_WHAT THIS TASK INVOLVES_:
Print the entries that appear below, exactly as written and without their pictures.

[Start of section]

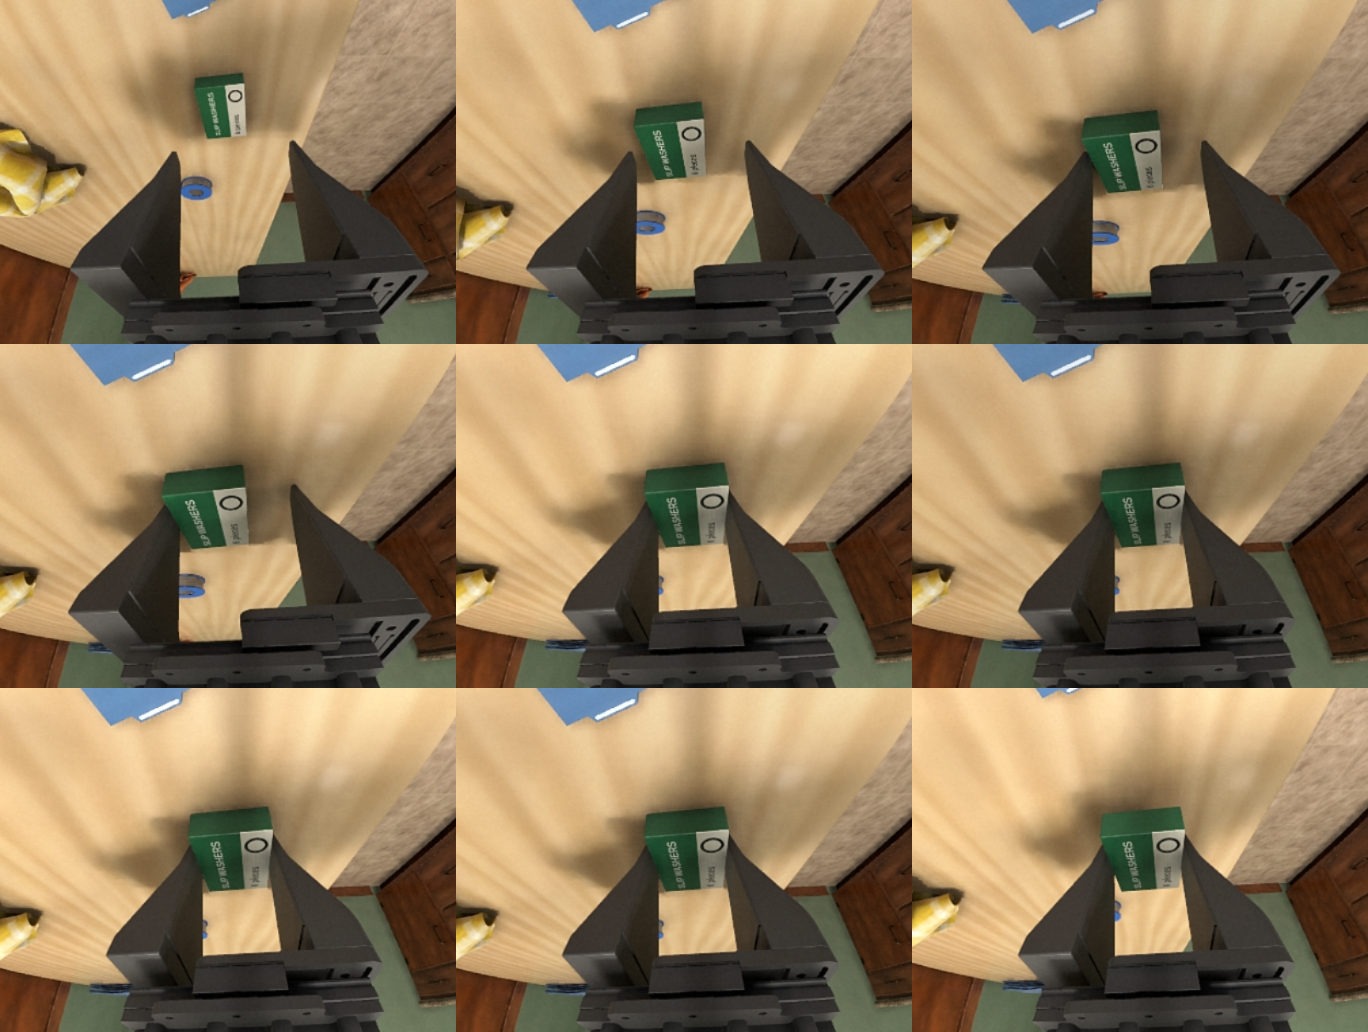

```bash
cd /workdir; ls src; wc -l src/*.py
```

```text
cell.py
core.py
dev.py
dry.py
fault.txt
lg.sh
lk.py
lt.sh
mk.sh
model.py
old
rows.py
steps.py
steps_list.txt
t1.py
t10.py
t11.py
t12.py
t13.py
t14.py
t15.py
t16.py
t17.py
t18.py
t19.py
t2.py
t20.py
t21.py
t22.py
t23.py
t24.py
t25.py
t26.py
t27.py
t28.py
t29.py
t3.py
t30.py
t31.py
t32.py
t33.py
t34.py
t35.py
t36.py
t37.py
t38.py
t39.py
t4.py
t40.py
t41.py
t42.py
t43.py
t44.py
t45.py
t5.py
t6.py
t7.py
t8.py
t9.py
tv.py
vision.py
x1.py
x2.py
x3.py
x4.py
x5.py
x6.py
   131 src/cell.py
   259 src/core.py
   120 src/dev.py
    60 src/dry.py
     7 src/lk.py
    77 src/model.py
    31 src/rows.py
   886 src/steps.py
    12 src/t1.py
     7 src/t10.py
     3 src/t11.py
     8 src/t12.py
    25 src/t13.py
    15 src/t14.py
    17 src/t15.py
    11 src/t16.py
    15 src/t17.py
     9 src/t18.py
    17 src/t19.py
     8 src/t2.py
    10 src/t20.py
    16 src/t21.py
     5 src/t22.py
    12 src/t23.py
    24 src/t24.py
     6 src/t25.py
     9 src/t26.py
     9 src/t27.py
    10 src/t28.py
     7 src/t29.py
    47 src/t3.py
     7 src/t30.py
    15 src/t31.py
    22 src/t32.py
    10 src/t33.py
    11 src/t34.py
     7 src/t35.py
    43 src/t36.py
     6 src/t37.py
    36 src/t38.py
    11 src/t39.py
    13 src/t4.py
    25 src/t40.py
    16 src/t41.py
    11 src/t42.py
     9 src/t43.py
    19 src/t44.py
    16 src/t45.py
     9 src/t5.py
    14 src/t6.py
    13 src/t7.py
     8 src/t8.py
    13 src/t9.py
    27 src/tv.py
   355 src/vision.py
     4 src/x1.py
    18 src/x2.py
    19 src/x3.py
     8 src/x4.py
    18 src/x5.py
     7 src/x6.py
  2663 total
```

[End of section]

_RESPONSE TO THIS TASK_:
```bash
cd /workdir; ls src; wc -l src/*.py
```

```text
cell.py
core.py
dev.py
dry.py
fault.txt
lg.sh
lk.py
lt.sh
mk.sh
model.py
old
rows.py
steps.py
steps_list.txt
t1.py
t10.py
t11.py
t12.py
t13.py
t14.py
t15.py
t16.py
t17.py
t18.py
t19.py
t2.py
t20.py
t21.py
t22.py
t23.py
t24.py
t25.py
t26.py
t27.py
t28.py
t29.py
t3.py
t30.py
t31.py
t32.py
t33.py
t34.py
t35.py
t36.py
t37.py
t38.py
t39.py
t4.py
t40.py
t41.py
t42.py
t43.py
t44.py
t45.py
t5.py
t6.py
t7.py
t8.py
t9.py
tv.py
vision.py
x1.py
x2.py
x3.py
x4.py
x5.py
x6.py
   131 src/cell.py
   259 src/core.py
   120 src/dev.py
    60 src/dry.py
     7 src/lk.py
    77 src/model.py
    31 src/rows.py
   886 src/steps.py
    12 src/t1.py
     7 src/t10.py
     3 src/t11.py
     8 src/t12.py
    25 src/t13.py
    15 src/t14.py
    17 src/t15.py
    11 src/t16.py
    15 src/t17.py
     9 src/t18.py
    17 src/t19.py
     8 src/t2.py
    10 src/t20.py
    16 src/t21.py
     5 src/t22.py
    12 src/t23.py
    24 src/t24.py
     6 src/t25.py
     9 src/t26.py
     9 src/t27.py
    10 src/t28.py
     7 src/t29.py
    47 src/t3.py
     7 src/t30.py
    15 src/t31.py
    22 src/t32.py
    10 src/t33.py
    11 src/t34.py
     7 src/t35.py
    43 src/t36.py
     6 src/t37.py
    36 src/t38.py
    11 src/t39.py
    13 src/t4.py
    25 src/t40.py
    16 src/t41.py
    11 src/t42.py
     9 src/t43.py
    19 src/t44.py
    16 src/t45.py
     9 src/t5.py
    14 src/t6.py
    13 src/t7.py
     8 src/t8.py
    13 src/t9.py
    27 src/tv.py
   355 src/vision.py
     4 src/x1.py
    18 src/x2.py
    19 src/x3.py
     8 src/x4.py
    18 src/x5.py
     7 src/x6.py
  2663 total
```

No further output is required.